13/10/2006

Centenaire: Une pensée pour Hannah ARENDT

medium_hannah-arendt-1.jpgElle aurait pu avoir 100 ans ce samedi....Elle avait atteint brutalement à une célébrité mondiale en forgeant la notion de "banalité du mal" lors du procès du criminel nazi Adolf Eichmann. La philosophe  Hannah Arendt est née le 14 octobre 1906 à Linden, près de Hanovre, dans une famille juive aisée où les livres faisaient l'objet de respect actif.

 Auteur des "Origines du totalitarisme" et de "Condition de l'homme moderne", elle est considérée comme l'un des plus grand penseurs politique du XXème siècle. En Allemagne, on ne compte plus les rues à son nom, ni les essais qui s'efforcent de démontrer l'actualité de sa pensée plus de 30 ans après sa disparition.Mais ses études ne concernent pas que l'Allemagne. Je reprends ici l'hommage que lui rend "Les nouvelles d'Allemagne"
L'adolescente manifeste très tôt des dons intellectuels hors du commun. D'abord étudiante en philosophie à Berlin, la jeune femme devient ensuite l'élève de Martin Heidegger à Marburg, d'Edmund Husserl à Fribourg et de Karl Jaspers à Heidelberg. Avec le premier, de 17 ans son aîné, elle aura une liaison amoureuse dans les années 1920. En 1928, elle soutient une thèse de doctorat sur le concept d'amour chez Saint Augustin, sous la direction de Karl Jaspers.
En 1929, Hanna Arendt épouse l'écrivain et philosophe Günter Anders et s'installe à Berlin. Après l'arrivée au pouvoir des nazis, elle s'engage politiquement et défend la cause sioniste. Elle dira plus tard : "lorsque l'on est attaqué en tant que juif, il faut se défendre en tant que juif". En 1933, elle émigre à Paris. Elle se voit confisquer la nationalité allemande quatre ans plus tard.
En 1940, Hanna Arendt épouse en secondes noces le publiciste Heinrich Blücher puis gagne, en 1941, les Etats-Unis avec son époux et sa mère. La philosophe survit d'abord d'emplois précaires.
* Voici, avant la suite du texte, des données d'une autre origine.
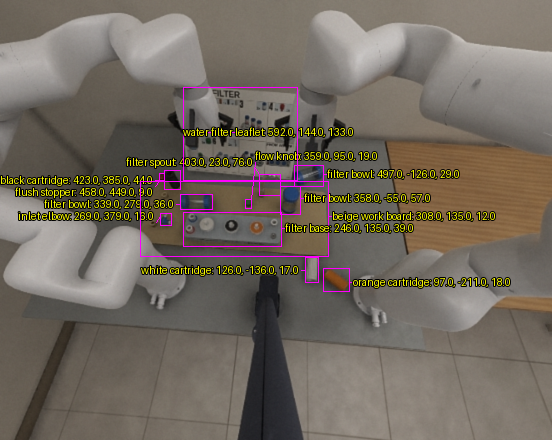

Entre 1948 et 1952, elle dirige l'organisation pour la sauvegarde du patrimoine culturel juif, et publie dans ce cadre les impressions de ses premiers retours en Allemagne après la fin de la Seconde Guerre mondiale. Elle est sans concession pour ses anciens compatriotes, qu'elle décrit étrangement muets et indifférents vis-à-vis de l'Holocauste.
Au-delà de l'extermination des Juifs et de ses prises de position en faveur du jeune Etat d'Israël, Hannah Arendt se tourne de plus en plus vers l'analyse des systèmes totalitaires. Celle-ci devient le thème dominant sa pensée politique. Son maître-ouvrage, "Les origines du totalitarisme" (1951), établit sa réputation de théoricienne. Au début des années 1960, elle provoquera une violente polémique en publiant ses comptes-rendus du procès du nazi Adolf Eichmann pour le "New Yorker" sous le titre "Eichmann à Jérusalem. Rapport sur la banalité du mal" (1961).

L'idée que l'horreur infinie du meurtre organisé de manière industrielle puisse être associé à l'adjectif "banal" pour qualifier la personnalité des individus qui l'ont commis a indigné au départ jusqu'à ses propres compagnons de route. Avec le recul temporel, cependant, les analyses d'Hanna Arendt sur le national-socialisme ont reçu une reconnaissance croissante.
La philosophe germano-américaine a enseigné à Chicago et à New York. En Allemagne, elle reçut en 1958 le Prix de la paix des libraires allemands, l'une des distinctions les plus prestigieuses au monde. Depuis son appartement new-yorkais, elle maintint toute sa vie une étroite amitié avec nombre d'intellectuels allemands comme Karl Jaspers et Uwe Johnson. Elle décéda à New York le 4 décembre 1975.